Under the sponsorship of an organization called Results for America, we recently undertook a research project that focused on how leaders can and should pursue data-driven social change efforts. For the project, we interviewed roughly 30 city administrators, philanthropists, nonprofit leaders, researchers, and community builders from across the United States. We began this research with a simple premise: Social change leaders now have an unprecedented ability to draw on data-driven insight about which programs actually lead to better results.

Leaders today know that babies born to mothers enrolled in certain home visiting programs have healthier birth outcomes. (The Nurse-Family Partnership, which matches first-time mothers with registered nurses, is a prime example of this type of intervention.3) They know that students in certain reading programs reach higher literacy levels. (Reading Partners, for instance, has shown impressive results with a program that provides one-on-one reading instruction to struggling elementary school students.4) They know that criminal offenders who enter job-training and support programs when they leave prison are less likely to re-offend and more likely to succeed in gaining employment. (The Center for Employment Opportunities has achieved such outcomes by offering life-skills education, short-term paid transitional employment, full-time job placement, and post-placement services.5)

Results for America, which launched in 2012, seeks to enable governments at all levels to apply data-driven approaches to issues related to education, health, and economic opportunity. In 2014, the organization published a book called Moneyball for Government. (The title is a nod to Moneyball, a book by Michael Lewis that details how the Oakland A’s baseball club used data analytics to build championship teams despite having a limited budget for player salaries.) The book features contributions by a wide range of policymakers and thought leaders (including Melody Barnes, a co-author of this article). The editors of Moneyball for Government, Jim Nussle and Peter Orszag, outline three principles that public officials should follow as they pursue social change:

  • “Build evidence about the practices, policies, and programs that will achieve the most effective and efficient results so that policymakers can make better decisions.
  • “Invest limited taxpayer dollars in practices, policies, and programs that use data, evidence, and evaluation to demonstrate they work.
  • “Direct funds away from practices, policies, and programs that consistently fail to achieve measurable outcomes.”6

These concepts sound simple. Indeed, they have the ring of common sense. Yet they do not correspond to the current norms of practice in the public and nonprofit sectors. According to one estimate, less than 1 percent of federal nondefense discretionary spending goes toward programs that are backed by evidence. In a 2014 report, Lisbeth Schorr and Frank Farrow note that the influence of evidence on decision-making—“especially when compared to the influence of ideology, politics, history, and even anecdotes”—has been weak among policymakers and social service providers. (Schorr is a senior fellow at the Center for the Study of Social Policy, and Farrow is director of the center.)

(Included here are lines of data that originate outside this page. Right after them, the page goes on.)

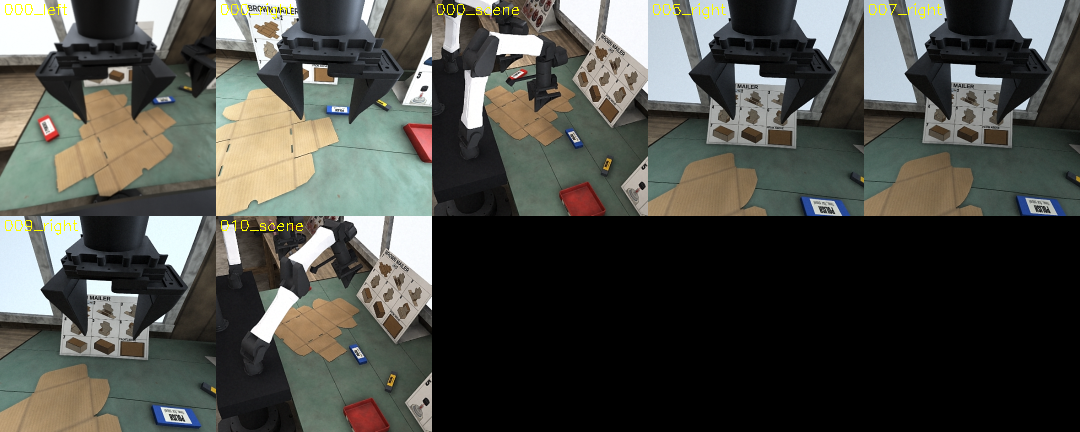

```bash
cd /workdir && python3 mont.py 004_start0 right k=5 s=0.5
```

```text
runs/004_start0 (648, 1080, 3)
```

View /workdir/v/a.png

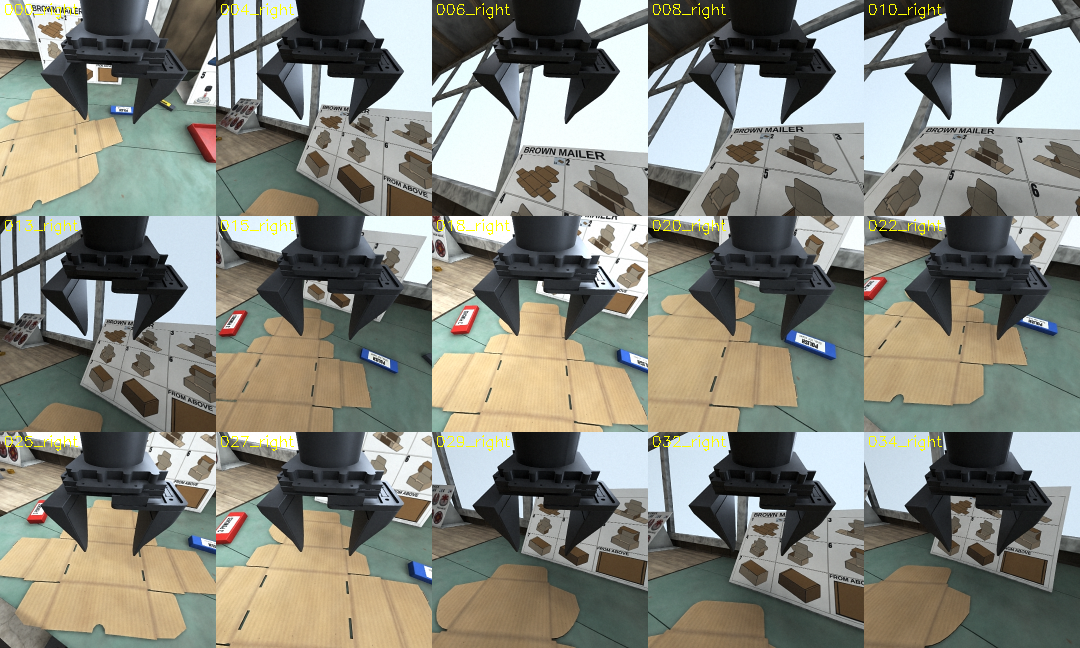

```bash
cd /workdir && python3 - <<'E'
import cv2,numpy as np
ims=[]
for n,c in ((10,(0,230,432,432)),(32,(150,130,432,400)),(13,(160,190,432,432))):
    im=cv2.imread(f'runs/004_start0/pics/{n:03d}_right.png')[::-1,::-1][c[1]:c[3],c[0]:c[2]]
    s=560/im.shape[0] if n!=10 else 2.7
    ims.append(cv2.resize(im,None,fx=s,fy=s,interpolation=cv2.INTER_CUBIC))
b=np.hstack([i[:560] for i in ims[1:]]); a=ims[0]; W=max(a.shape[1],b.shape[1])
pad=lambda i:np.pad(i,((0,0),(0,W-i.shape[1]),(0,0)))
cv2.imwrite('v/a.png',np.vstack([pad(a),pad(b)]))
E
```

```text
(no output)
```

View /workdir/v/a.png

That needs to change. There is both an economic and a moral imperative for adopting data-driven approaches. Given persistently limited budgets, public and nonprofit leaders must direct funds to programs and initiatives that use data to show that they are achieving impact. Even if unlimited funds were available, moreover, leaders would have a responsibility to design programs that will deliver the best results for beneficiaries….

The Need for “Patient Urgency”

The inclination to move fast in creating and implementing data-driven programs and practices is understandable. After all, the problems that communities face today are serious and immediate. People’s lives are at stake. If there is evidence that a particular intervention can (for example) help more children get a healthy start in life—or help them read at grade level, or help them develop marketable skills—then setting that intervention in motion is pressingly urgent.

But acting too quickly in this arena entails a significant risk. All too easily, the urge to initiate programs expeditiously translates into a preference for top-down forms of management. Leaders, not unreasonably, are apt to assume that bottom-up methods will only slow the implementation of programs that have a record of delivering positive results.

A former director of data and analytics for a US city offers a cautionary tale that illustrates this idea. “We thought if we got better results for people, they would demand more of it,” she explains. “Our mayor communicated in a paternal way: ‘I know better than you what you need. I will make things better for you. Trust me.’ The problem is that they didn’t trust us. Relationships matter. Not enough was done to ask people what they wanted, to honor what they see and experience. Many of our initiatives died—not because they didn’t work but because they didn’t have community support.”

To win such support, policymakers and other leaders must treat community members as active partners. “Doing to us, not with us, is a recipe for failure,” says Fuller, who has deep experience in building community-led coalitions. “If we engage communities, then we have a solution and we have the leadership necessary to demand that solution and hold people accountable for it.” Engaging a community is not an activity that leaders can check off on a list. It’s a continuous process that aims to generate the support necessary for long-term change. The goal is to encourage intended beneficiaries not just to participate in a social change initiative but also to champion it.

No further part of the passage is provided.